Institutos normativos contra a discriminação racial e a importância da aplicação da norma à realidade social
Ao longo da nossa história, diversas foram as manifestações em prol da conquista de direitos individuais e coletivos. Da mesma forma, numerosos foram os números de pessoas que, na luta por esses direitos, acabaram perdendo suas vidas em busca de melhores condições de existência e dignidade.

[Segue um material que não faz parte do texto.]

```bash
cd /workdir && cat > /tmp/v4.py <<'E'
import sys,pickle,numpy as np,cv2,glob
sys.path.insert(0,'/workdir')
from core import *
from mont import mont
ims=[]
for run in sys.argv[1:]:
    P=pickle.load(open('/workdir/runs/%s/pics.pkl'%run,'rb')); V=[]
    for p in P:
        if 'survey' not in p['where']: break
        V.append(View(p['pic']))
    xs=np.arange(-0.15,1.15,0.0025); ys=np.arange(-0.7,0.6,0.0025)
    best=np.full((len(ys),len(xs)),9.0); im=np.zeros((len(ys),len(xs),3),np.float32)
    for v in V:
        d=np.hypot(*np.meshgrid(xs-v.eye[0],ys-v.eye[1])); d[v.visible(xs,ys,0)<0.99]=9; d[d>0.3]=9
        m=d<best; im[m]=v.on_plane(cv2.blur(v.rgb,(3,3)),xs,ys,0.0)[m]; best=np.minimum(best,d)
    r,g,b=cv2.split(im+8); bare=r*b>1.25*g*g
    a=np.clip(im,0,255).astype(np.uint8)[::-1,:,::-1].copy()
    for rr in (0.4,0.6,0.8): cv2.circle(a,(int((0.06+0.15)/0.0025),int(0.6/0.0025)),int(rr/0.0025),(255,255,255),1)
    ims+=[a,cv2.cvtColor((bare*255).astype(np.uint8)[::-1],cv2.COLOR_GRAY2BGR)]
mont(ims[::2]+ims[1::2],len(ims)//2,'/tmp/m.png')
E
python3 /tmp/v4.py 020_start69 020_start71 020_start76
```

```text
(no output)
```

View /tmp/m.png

Justamente visando alcançar o direito de usufruir da liberdade de locomoção, que a história marca a morte de 69 (sessenta e nove) pessoas e a agressão de mais 186 (cento e oitenta e seis) pessoas em Sharpeville, província de Gautung, na África do Sul. Essas pessoas sofreram as mais diversas formas de violência e opressão em razão de terem saído às ruas dessa cidade no dia 21 de março de 1960, desarmadas e de forma pacífica, reivindicando a extinção da denominada “Lei do Passe”, que obrigava pessoas negras a portarem cartões de identificação contendo o registro dos locais por onde era permitido a circulação delas, tornando a data uma homenagem aos mortos, à luta contra o apartheid e um feriado importante na África do Sul.

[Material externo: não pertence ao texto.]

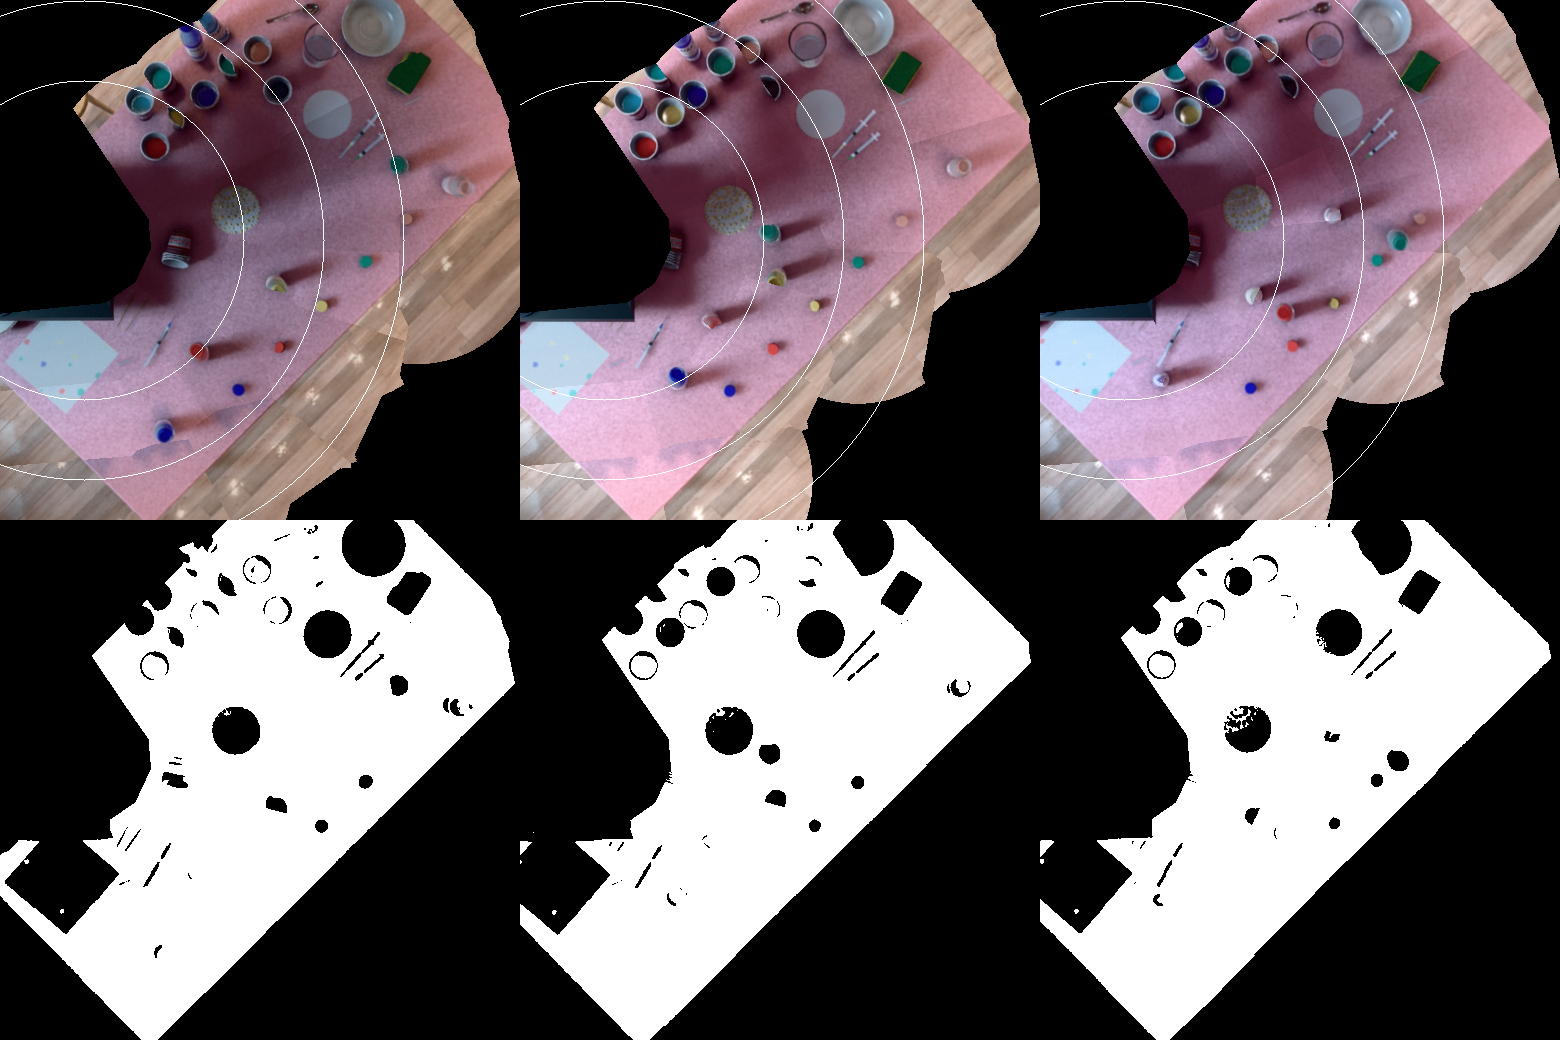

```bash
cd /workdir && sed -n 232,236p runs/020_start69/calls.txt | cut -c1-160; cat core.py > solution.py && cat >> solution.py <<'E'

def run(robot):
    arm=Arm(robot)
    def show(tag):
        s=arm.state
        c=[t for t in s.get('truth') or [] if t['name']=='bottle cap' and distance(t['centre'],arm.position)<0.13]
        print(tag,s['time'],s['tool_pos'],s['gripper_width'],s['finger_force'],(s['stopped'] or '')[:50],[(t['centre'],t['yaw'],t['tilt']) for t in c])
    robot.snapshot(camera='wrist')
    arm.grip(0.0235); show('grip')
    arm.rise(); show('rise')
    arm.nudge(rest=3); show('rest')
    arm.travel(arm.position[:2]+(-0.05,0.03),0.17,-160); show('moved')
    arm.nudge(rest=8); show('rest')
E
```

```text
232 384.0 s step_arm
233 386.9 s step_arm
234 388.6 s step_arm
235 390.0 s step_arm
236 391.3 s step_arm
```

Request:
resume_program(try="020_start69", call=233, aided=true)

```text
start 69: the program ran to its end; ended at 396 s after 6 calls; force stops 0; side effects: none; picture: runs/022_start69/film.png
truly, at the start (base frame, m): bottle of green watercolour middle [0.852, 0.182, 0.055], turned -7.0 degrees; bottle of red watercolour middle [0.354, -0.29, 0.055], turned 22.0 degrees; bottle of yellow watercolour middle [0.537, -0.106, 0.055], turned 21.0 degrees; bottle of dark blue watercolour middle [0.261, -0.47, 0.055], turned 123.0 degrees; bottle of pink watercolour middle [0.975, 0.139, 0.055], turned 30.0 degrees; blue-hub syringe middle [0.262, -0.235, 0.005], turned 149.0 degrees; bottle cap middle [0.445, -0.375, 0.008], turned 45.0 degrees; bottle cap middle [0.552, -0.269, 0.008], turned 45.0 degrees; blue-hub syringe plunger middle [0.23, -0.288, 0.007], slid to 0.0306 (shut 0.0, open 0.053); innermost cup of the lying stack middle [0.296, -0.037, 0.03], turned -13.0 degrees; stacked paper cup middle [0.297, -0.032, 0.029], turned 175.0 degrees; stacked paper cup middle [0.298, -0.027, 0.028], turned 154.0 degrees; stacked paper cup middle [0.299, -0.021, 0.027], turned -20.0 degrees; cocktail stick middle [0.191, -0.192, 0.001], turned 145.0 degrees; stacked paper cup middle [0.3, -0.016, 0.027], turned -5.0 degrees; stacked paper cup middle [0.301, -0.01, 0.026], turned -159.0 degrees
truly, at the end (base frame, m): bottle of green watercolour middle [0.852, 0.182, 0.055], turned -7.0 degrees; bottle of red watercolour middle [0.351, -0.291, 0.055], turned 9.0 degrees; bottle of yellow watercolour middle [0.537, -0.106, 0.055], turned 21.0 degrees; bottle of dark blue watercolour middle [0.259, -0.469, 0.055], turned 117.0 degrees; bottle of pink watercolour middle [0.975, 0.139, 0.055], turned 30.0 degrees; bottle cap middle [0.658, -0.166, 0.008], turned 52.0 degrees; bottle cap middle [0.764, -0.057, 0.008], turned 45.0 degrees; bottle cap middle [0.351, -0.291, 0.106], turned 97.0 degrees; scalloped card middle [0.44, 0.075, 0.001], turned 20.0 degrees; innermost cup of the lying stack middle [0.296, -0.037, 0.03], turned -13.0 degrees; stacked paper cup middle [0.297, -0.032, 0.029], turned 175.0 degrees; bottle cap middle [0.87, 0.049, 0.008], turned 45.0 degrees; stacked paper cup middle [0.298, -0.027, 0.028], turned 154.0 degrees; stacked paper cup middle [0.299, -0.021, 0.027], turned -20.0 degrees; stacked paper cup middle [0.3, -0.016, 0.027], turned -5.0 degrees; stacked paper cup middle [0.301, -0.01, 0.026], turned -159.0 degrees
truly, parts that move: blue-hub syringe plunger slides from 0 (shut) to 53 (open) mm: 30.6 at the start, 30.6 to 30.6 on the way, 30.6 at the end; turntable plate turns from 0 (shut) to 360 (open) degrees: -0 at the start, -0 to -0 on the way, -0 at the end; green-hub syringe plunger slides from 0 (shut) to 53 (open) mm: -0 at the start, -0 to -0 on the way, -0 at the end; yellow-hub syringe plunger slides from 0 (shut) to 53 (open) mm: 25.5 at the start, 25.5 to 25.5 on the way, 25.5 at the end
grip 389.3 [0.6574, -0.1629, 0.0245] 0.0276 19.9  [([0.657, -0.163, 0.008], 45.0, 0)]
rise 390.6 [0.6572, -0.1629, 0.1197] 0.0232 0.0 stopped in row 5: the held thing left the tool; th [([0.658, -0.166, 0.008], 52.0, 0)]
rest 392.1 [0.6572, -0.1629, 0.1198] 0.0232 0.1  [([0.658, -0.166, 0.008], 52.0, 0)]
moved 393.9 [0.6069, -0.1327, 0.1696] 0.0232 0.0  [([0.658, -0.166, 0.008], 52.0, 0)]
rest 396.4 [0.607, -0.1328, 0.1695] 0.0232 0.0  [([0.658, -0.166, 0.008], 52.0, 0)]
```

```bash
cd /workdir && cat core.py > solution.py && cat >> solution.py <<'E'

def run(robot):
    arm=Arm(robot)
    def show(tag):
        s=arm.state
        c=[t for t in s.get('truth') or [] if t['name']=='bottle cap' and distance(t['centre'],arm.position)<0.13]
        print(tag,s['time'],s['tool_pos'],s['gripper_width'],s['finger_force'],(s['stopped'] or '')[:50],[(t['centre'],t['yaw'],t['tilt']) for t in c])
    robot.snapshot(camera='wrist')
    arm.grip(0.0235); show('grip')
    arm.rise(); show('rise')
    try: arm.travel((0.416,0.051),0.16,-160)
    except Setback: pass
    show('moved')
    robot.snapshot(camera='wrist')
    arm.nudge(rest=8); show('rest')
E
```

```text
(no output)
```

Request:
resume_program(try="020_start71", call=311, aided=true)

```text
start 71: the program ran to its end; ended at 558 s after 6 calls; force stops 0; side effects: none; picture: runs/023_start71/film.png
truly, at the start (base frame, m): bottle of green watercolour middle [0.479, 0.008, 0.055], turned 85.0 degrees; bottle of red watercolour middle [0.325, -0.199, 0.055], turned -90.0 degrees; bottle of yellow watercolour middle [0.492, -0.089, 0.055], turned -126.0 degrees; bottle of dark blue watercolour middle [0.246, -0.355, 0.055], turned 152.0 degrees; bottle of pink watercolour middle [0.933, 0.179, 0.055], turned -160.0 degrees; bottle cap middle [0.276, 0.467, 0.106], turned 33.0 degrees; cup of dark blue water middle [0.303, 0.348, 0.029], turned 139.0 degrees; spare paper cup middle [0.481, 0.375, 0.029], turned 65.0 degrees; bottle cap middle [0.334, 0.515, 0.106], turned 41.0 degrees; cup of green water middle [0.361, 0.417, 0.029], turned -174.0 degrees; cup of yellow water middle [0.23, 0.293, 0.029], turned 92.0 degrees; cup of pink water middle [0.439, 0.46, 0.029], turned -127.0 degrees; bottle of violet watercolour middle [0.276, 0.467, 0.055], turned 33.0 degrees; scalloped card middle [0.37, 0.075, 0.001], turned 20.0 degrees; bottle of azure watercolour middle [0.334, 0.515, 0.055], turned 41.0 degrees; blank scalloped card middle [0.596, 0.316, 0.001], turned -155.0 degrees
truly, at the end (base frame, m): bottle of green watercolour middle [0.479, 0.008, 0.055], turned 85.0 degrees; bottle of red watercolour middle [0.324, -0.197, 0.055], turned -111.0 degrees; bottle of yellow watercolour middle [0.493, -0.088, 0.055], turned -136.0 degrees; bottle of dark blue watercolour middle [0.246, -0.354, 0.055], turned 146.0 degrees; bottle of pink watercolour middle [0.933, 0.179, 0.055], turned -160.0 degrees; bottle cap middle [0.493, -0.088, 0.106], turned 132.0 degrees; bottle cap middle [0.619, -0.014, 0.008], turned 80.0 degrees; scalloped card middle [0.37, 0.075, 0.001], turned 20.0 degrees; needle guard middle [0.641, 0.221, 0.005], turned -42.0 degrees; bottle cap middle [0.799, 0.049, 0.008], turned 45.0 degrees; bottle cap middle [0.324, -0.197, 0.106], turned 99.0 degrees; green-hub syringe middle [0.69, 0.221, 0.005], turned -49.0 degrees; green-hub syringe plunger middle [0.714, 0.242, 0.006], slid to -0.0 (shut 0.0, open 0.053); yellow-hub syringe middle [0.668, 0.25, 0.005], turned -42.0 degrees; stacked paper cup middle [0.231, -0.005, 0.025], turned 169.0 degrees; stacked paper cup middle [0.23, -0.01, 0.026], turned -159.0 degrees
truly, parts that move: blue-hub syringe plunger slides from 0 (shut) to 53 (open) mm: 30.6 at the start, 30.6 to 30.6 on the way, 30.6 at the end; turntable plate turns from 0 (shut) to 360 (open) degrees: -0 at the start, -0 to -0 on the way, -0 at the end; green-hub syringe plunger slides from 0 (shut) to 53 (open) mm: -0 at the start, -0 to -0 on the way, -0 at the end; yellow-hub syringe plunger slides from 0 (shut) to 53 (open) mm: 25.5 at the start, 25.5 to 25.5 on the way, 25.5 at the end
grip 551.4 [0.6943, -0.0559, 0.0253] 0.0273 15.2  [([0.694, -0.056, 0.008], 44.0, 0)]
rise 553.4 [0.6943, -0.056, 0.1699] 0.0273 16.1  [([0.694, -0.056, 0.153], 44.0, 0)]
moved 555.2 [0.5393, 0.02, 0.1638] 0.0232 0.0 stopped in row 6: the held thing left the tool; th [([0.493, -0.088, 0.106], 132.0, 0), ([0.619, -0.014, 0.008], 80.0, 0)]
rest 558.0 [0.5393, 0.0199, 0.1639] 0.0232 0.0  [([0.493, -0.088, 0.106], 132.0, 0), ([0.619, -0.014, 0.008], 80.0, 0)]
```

Além disso, em 1966, a Organização das Nações Unidas (ONU) declarou a data como o “Dia Internacional contra a Discriminação Racial”, em forma de homenagem às vítimas do massacre. No Brasil, a data é celebrada no dia 03 de julho, desde 1951, data em que, inclusive, o Congresso Nacional aprovou a Lei 1.390 (Lei Afonso Arinos, proposta pelo político mineiro e jurista), sendo a primeira lei existente contra o racismo no Brasil, que previa como uma contravenção penal qualquer prática que resultasse de preconceito por raça ou cor da pele. A Lei foi alterada em 1985, pela Lei 7.437, que transformou as práticas de racismo em crime inafiançável, conforme também é previsto no inciso XLII, do artigo 5º da Constituição Federal de 1988.
Apesar de tantas datas configurarem marcos históricos e servirem como um lembrete diário da atrocidade que tantas pessoas negras sofreram e ainda sofrem, bem como apesar de termos normativos que visam assegurar a proteção aos seus direitos, a perseguição e a morte de pessoas negras só aumenta a cada dia.
Segundo o Atlas da Violência de 2021, a chance de uma pessoa negra ser assassinada no Brasil é de 2,6 vezes superior àquela de uma pessoa não preta, isso sem considerar, ainda, recortes de gênero e classe social, que agravam ainda mais as chances e estatísticas de mortes de pessoas em razão de sua cor de pele.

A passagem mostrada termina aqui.